Unfortunately, the same foresight that prompted me to grant myself thirty minutes of extra sleep this morning prevented me from performing either this operation or the nettypot (nose kettle) evacuation that also sometimes helps--especially in conjunction with the tonsil jabbing, so I was forced to commence my commute knowing I had taken no progressive steps towards forestalling the onset of a potentially involved illness (because a sore throat can indicate anything!). This condition in turn led me towards the obsessive recounting of the various individuals I have encountered over the past four or five days of viral gestation who I know could be responsible for passing their germs onto me. In this respect, there are several social situations that I regard to be unquantifiable for the multitude of individuals of unknown health status present, like large social gatherings, the city pool or the subway, or any time I'm at the library where I work (where I am ever beset), that I am--for the most part, of necessity--able to move past. Nonetheless, there are a few suspects, who will be the subject of my anonymous rage as this sickness progresses, who will remain nameless.

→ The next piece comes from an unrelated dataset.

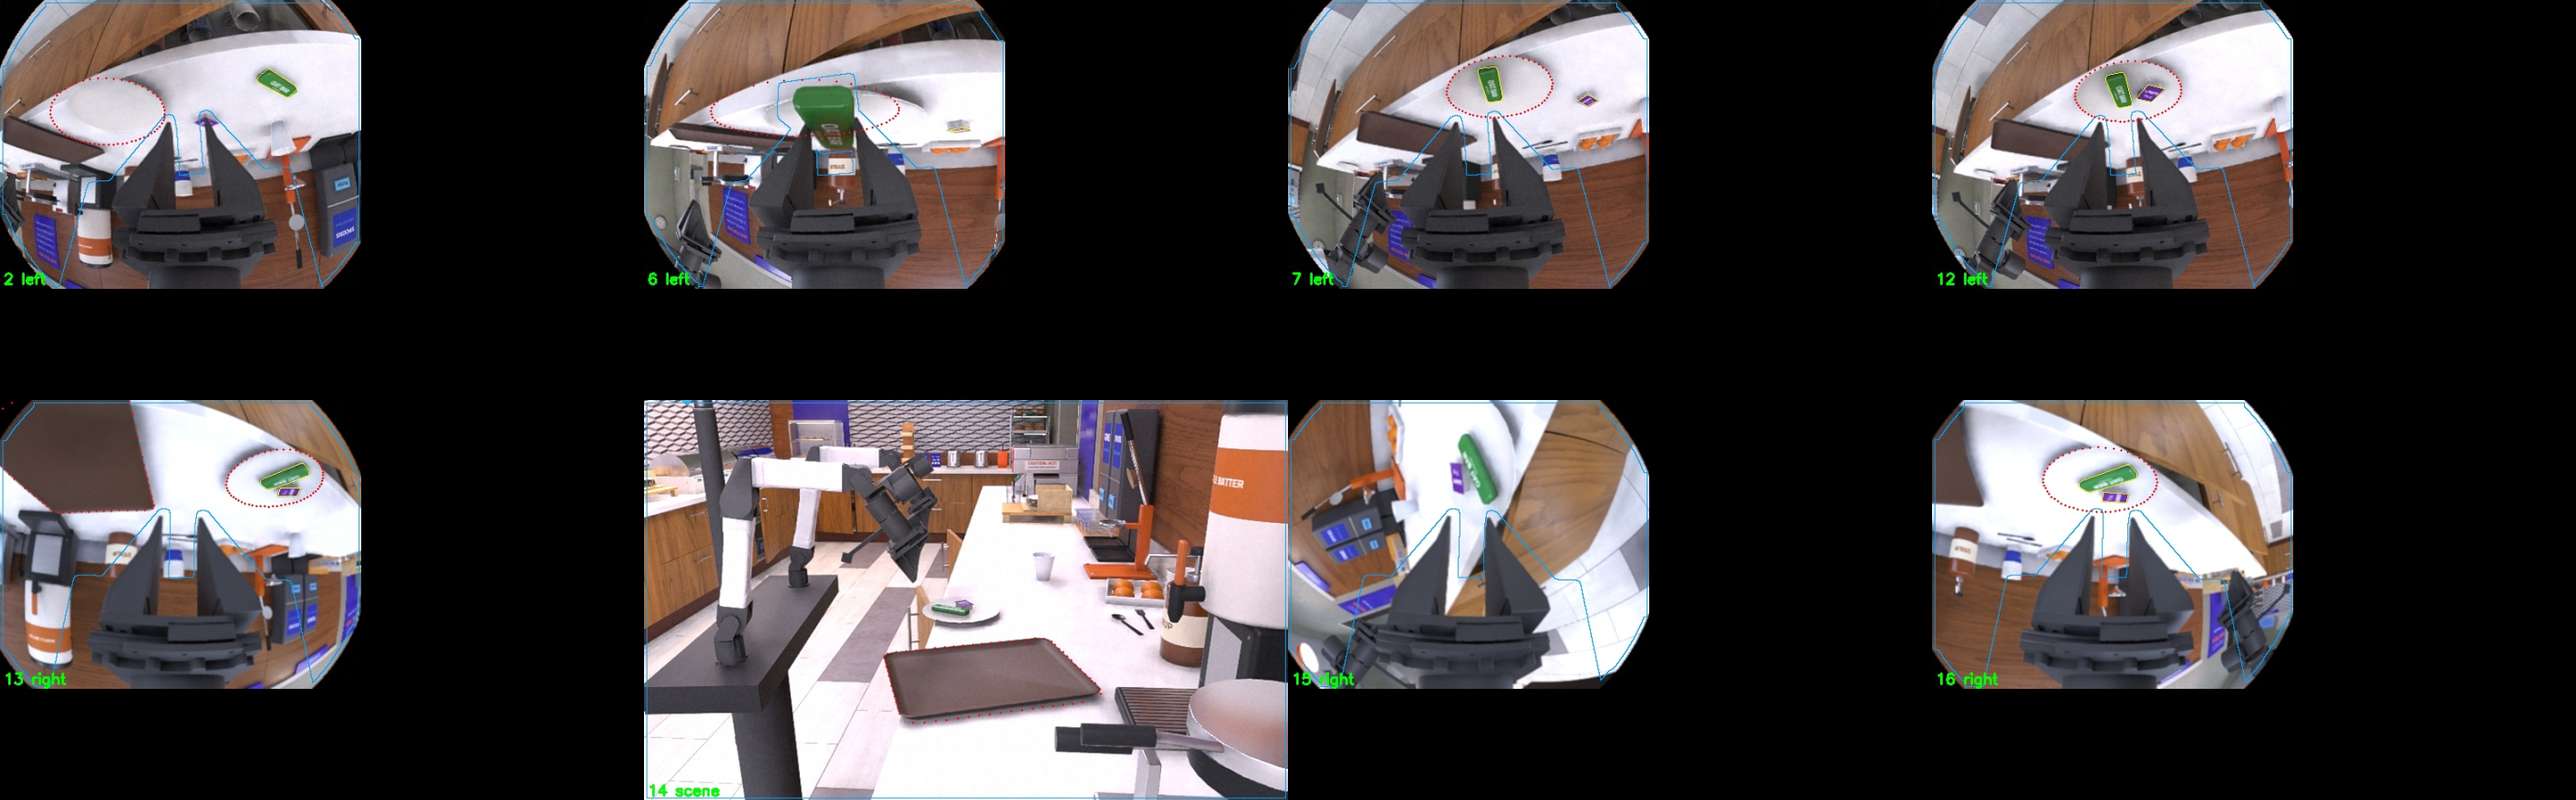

It is this bemused state that prevented me from noticing the woman attending to her bestrollered child more quickly. As I could not see into the stroller from where I was sitting, what I did observe was a scene bearing striking visual resemblance to the teaser pram shot from Rosemary's Baby, which I submit was only slightly less horrifying to me. At the point at which I encountered the pair, the mother was engaged with offering a pacifier to her frustrated child, who--based on both the form of his or her frustration and the strength of his or her arm (which I would thereafter be granted opportunity to measure), I took to be about one year old; preverbal and terribly frustrated by it. Each time the pacifier was offered it would be quickly refused and would seconds later sail into the air and end up on the floor of the car (this was the G-train--notoriously filthy even by MTA standards). Alarmingly, instead of removing the pacifier from service in accordance with her child's wishes, the woman would retrieve the pacifier from the floor, insert it into her own mouth, give it a few brief sucks and then return it to the mouth of her sputtering toddler--presumably to enlist her saliva with the task of disinfection, which, needless to say, I do not feel that it was up to. This act, in which mother and child operated a circuit whose sole purpose seemed to be the removal of filth from the floor of the train, repeated itself over and over as I looked on disgusted until finally I deboarded at the next stop.